M-Filme-ópera em cena

Estou quase de saída deste enorme museu virado ao céu e em permanente diálogo com o público, mas seria crime sem perdão não percorrer a exposição (temporária) intitulada “Metropolis- il Capolavoro Ritrovato”, dedicada a Fritz Lang, figura central do expressionismo alemão, autor de quase meia centena de filmes marcantes na história do cinema, como “Os Nibelungos- A Morte de Siegrified” (1924); “O Testamento do Dr.
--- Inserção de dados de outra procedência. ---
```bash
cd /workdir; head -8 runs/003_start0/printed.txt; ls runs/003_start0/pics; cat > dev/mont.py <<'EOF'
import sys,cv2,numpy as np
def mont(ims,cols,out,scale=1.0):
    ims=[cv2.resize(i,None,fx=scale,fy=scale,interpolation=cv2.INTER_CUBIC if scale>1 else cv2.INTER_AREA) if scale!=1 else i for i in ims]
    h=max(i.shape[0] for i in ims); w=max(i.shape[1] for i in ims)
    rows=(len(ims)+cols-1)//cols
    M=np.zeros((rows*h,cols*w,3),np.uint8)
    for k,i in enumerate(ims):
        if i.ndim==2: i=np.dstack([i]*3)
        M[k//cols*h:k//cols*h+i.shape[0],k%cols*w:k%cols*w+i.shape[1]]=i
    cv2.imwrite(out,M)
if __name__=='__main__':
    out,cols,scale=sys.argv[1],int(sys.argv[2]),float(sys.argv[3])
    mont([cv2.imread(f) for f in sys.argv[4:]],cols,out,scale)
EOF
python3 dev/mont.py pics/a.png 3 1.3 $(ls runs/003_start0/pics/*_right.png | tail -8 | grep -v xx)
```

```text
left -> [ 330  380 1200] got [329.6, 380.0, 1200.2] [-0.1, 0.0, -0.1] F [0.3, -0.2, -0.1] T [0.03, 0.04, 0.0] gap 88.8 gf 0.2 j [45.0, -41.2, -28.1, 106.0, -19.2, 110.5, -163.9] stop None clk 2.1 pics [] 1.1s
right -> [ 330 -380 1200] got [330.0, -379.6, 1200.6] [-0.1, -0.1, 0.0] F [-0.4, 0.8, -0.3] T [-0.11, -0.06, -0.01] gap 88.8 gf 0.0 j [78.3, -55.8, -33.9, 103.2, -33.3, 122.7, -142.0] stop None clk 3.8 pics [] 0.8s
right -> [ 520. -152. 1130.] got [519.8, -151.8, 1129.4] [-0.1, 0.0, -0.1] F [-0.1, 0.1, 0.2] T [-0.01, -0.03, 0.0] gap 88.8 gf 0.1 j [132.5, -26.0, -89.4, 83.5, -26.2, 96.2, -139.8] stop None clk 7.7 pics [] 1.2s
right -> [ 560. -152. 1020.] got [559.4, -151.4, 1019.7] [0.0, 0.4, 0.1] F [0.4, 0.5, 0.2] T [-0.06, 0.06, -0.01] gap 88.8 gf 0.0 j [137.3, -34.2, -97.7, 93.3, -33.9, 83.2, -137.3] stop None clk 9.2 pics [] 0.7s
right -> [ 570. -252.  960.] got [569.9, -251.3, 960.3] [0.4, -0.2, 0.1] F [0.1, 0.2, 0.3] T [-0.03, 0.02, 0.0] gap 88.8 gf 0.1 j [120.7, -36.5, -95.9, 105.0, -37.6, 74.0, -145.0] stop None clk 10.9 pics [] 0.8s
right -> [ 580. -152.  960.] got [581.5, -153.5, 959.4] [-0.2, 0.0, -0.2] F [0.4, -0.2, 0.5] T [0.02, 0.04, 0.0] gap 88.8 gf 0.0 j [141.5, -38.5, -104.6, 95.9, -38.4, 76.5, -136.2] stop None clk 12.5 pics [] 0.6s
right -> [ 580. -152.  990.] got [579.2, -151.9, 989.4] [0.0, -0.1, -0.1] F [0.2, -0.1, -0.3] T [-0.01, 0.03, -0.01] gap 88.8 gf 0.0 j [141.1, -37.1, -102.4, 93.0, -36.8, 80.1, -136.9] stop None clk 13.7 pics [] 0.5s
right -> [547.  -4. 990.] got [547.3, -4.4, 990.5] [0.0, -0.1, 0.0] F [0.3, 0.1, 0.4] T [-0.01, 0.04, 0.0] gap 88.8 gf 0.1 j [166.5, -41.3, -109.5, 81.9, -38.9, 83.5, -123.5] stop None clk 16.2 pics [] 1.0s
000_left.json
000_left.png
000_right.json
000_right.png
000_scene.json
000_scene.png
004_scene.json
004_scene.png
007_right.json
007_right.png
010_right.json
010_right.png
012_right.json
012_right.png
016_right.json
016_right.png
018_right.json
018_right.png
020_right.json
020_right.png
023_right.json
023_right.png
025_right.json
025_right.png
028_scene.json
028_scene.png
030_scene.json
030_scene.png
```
Mabuse” (1933) e talvez o mais conhecido da sua extensa filmografia, “Metropolis”, rodado em 1927. Como seria possível  não admirar os documentos originais do filme, a partitura da banda sonora, o projecto, desenhos e efeitos especiais de algumas cenas, as centenas de fotos, cenários e  figurinos, documentos que são, ao mesmo tempo um valioso testamento de uma época. No cartaz de entrada uma frase traduz o meu sentimento por Lang e “Metropolis”: este filme-ópera entrou por direito próprio na galeria de bens culturais e na lista do Património Mundial da Humanidade. Será preciso dizer mais alguma coisa para voltar ao Museo Nazionale del Cinema de Torino? Para revisitar até ao dia 6 de Janeiro de 2013.